Toolchains

OP-TEE uses both 32bit as well as 64bit toolchains and it is even possible to mix them in some configurations. In theory you should be able to compile OP-TEE with the Arm toolchains that are coming with your Linux distribution. But instead of using those directly, we instead download the toolchains directly from Arm.

Download/install

We propose two ways to download the toolchains, both will put the toolchains under the same path(s).

Direct download

Go the Arm GCC download page and download the “AArch32 target with soft float (arm-linux-gnueabi)” for 32bit builds and the “AArch64 GNU/Linux target (aarch64-linux-gnu)” for 64bit builds. When the downloads have finished, you will untar them to a location that you later on will export to your $PATH. Here is an example

$ mkdir -p $HOME/toolchains
$ cd $HOME/toolchains

# Download 32bit toolchain
$ wget https://developer.arm.com/-/media/Files/downloads/gnu-a/8.2-2019.01/gcc-arm-8.2-2019.01-x86_64-arm-linux-gnueabi.tar.xz
$ mkdir aarch32
$ tar xf gcc-arm-8.2-2019.01-x86_64-arm-linux-gnueabi.tar.xz -C aarch32 --strip-components=1

# Download 64bit toolchain
$ wget https://developer.arm.com/-/media/Files/downloads/gnu-a/8.2-2019.01/gcc-arm-8.2-2019.01-x86_64-aarch64-linux-gnu.tar.xz
$ mkdir aarch64
$ tar xf gcc-arm-8.2-2019.01-x86_64-aarch64-linux-gnu.tar.xz -C aarch64 --strip-components=1

Using build.git

As an alternative, you can let build.git download them for you, but this of course involves getting a git that you might not otherwise use.

$ cd $HOME
$ git clone https://github.com/OP-TEE/build.git
$ cd build
$ make -f toolchain.mk -j2

Export PATH

If you have downloaded the toolchains as described above, you should have them at $HOME/toolchains/{aarch32/aarch64}, so now we just need to export the paths and then you are ready to starting compiling OP-TEE components.
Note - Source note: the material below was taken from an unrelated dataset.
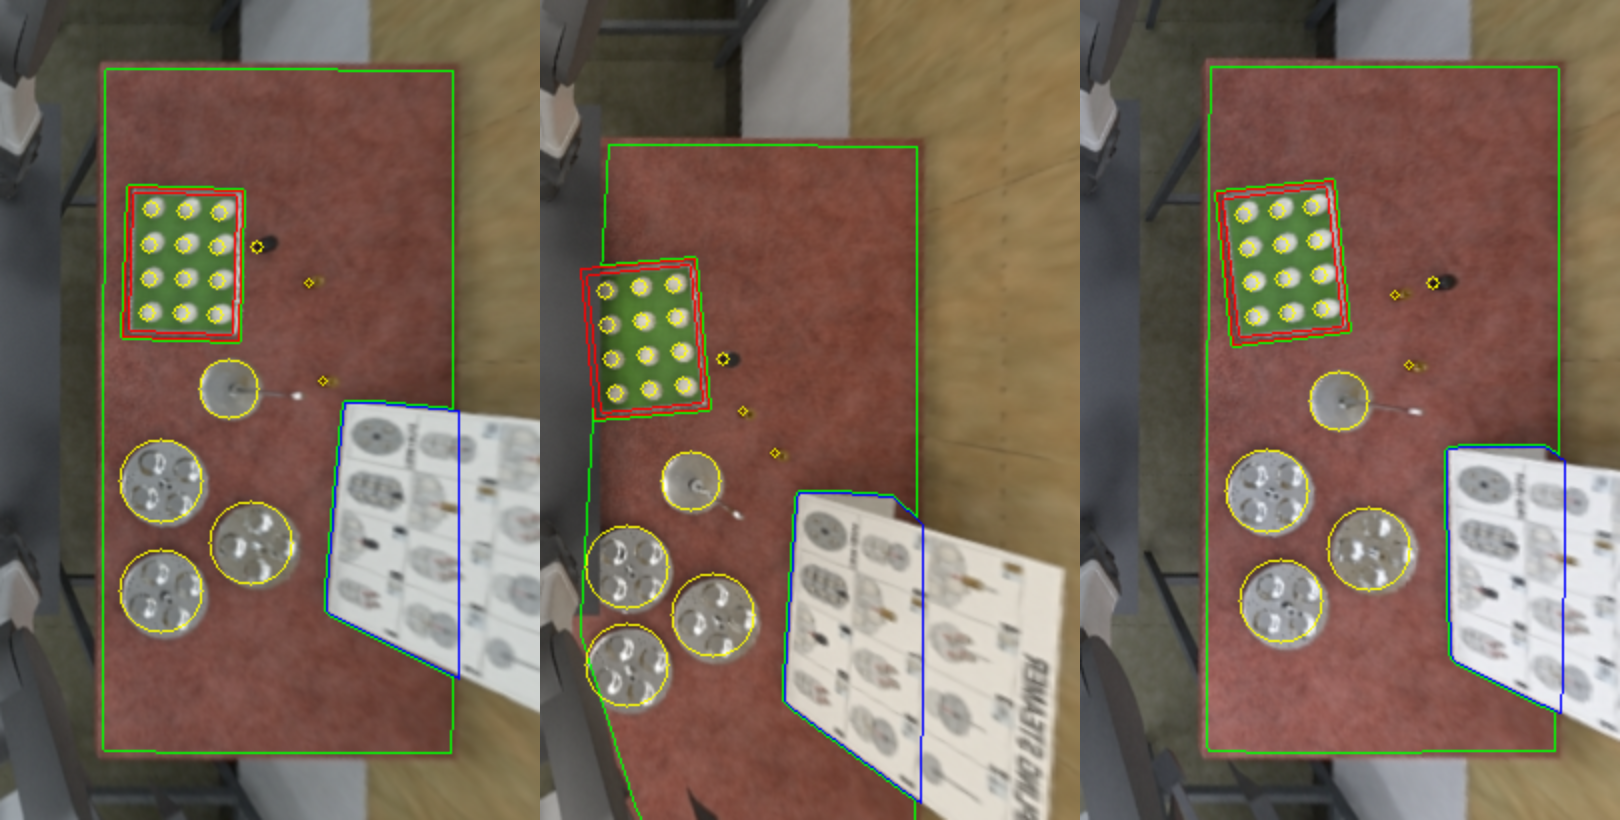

$ export PATH=$PATH:$HOME/toolchains/aarch32/bin:$HOME/toolchains/aarch64/bin

LLVM / Clang

It’s possible to also compile optee_os.git using llvm/clang. To do that, you can download and extract Clang from the GitHub release page. You’ll need an x86_64 cross-compiler capable of generating aarch64 and armv7a code and the compiler-rt libraries for these architectures (libclang_rt.*.a).

Clang is configured to be able to cross-compile to all the supported architectures by default (see <clang path>/bin/llc –version) which is great, but compiler-rt is included only for the host architecture. Therefore you need to combine several packages into one. Please refer to this get_clang.sh script for details on creating a llvm/clang toolchain ready to be used.

Using build.git

As an alternative, you can let build.git download them for you, but this of course involves getting a git that you might not otherwise use.

$ cd $HOME
$ git clone https://github.com/OP-TEE/build.git
$ cd build
$ make -f toolchain.mk clang-toolchains

The above instructions will download and install Clang in $HOME/clang-9.0.1.

You can also get the toolchain using your package manager or alternatively build it yourself, but these alternative methods risk being incomplete. For example, the Ubuntu clang package does not install the needed ld.lld package. The package also does not contain the cross-compiled compiler-rt libraries. Building by yourself is hard for the same reason, i.e. no cross-compiled compiler-rt libraries are generated.